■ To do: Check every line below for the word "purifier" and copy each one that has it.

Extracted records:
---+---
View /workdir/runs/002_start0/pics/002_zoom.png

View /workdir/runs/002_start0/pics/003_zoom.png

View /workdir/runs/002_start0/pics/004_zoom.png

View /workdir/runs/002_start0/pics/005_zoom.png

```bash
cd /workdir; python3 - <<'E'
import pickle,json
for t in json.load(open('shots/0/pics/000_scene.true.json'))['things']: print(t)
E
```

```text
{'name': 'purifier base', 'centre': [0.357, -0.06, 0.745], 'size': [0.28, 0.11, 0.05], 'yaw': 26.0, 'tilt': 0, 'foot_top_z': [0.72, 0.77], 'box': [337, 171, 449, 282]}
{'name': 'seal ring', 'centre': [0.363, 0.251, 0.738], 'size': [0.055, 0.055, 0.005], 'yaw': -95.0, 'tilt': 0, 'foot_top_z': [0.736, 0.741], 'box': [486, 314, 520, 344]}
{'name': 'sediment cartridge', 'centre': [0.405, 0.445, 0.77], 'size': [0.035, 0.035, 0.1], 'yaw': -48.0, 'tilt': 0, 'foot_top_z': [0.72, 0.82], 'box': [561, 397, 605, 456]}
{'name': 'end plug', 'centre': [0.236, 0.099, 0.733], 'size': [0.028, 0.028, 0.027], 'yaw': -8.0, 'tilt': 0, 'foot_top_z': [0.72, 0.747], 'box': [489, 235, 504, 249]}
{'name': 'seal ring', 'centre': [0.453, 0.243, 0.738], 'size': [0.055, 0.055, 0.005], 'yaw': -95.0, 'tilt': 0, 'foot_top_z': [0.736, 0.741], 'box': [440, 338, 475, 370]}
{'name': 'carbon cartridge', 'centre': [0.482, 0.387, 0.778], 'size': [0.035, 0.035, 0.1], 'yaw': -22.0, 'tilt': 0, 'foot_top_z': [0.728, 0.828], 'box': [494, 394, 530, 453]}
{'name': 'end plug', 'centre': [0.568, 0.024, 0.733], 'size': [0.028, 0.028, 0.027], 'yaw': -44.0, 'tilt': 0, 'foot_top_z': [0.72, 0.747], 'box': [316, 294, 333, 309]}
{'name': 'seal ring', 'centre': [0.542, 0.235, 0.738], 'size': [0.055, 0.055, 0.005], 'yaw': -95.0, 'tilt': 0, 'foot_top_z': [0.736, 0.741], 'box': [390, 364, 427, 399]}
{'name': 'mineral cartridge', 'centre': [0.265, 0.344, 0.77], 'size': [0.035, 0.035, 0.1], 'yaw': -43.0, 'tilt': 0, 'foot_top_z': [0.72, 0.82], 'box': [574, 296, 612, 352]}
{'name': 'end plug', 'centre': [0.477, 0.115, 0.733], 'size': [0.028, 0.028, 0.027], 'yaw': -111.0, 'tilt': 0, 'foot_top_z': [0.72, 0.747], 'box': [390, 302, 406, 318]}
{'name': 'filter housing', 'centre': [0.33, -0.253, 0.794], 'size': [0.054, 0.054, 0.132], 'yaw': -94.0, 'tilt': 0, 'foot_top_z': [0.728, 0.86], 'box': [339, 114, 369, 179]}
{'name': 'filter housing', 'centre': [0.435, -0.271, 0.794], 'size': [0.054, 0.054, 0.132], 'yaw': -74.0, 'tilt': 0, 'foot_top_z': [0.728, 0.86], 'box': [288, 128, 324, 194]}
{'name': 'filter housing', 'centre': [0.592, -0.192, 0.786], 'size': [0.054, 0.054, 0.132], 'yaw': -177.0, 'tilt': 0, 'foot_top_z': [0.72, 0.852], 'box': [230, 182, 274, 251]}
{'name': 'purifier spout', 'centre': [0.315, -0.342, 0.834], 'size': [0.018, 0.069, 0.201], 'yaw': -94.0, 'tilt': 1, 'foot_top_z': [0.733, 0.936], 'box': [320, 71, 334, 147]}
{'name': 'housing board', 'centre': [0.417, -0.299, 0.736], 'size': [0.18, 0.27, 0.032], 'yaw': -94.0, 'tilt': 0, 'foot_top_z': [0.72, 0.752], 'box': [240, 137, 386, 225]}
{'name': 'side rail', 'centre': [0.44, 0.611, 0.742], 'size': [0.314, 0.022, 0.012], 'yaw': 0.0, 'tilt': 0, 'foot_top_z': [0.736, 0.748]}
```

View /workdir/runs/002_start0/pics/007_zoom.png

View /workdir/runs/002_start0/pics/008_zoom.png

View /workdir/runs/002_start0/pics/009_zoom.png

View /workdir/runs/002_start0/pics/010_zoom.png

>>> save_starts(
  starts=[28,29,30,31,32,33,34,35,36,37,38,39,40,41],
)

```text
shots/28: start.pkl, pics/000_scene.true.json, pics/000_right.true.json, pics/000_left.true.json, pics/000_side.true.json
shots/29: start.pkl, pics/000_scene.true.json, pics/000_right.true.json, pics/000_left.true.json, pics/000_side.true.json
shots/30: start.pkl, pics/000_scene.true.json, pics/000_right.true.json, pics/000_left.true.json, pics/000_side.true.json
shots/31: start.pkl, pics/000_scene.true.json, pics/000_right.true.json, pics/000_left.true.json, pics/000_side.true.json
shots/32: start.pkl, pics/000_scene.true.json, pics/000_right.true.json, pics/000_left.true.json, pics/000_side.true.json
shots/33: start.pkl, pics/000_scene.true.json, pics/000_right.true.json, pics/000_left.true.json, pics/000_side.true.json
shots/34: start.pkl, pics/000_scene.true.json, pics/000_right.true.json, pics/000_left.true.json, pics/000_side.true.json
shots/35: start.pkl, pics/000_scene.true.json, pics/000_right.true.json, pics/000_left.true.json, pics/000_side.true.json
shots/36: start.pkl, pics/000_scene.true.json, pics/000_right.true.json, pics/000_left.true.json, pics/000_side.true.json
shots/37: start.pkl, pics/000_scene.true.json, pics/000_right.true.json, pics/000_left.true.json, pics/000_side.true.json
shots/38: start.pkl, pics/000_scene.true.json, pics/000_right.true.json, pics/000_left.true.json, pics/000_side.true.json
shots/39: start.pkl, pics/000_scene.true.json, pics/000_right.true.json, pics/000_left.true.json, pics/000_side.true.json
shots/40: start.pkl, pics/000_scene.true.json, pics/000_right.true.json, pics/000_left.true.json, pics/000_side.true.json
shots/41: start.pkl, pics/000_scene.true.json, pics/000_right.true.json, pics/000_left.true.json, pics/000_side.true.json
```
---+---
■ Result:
{'name': 'purifier base', 'centre': [0.357, -0.06, 0.745], 'size': [0.28, 0.11, 0.05], 'yaw': 26.0, 'tilt': 0, 'foot_top_z': [0.72, 0.77], 'box': [337, 171, 449, 282]}
{'name': 'purifier spout', 'centre': [0.315, -0.342, 0.834], 'size': [0.018, 0.069, 0.201], 'yaw': -94.0, 'tilt': 1, 'foot_top_z': [0.733, 0.936], 'box': [320, 71, 334, 147]}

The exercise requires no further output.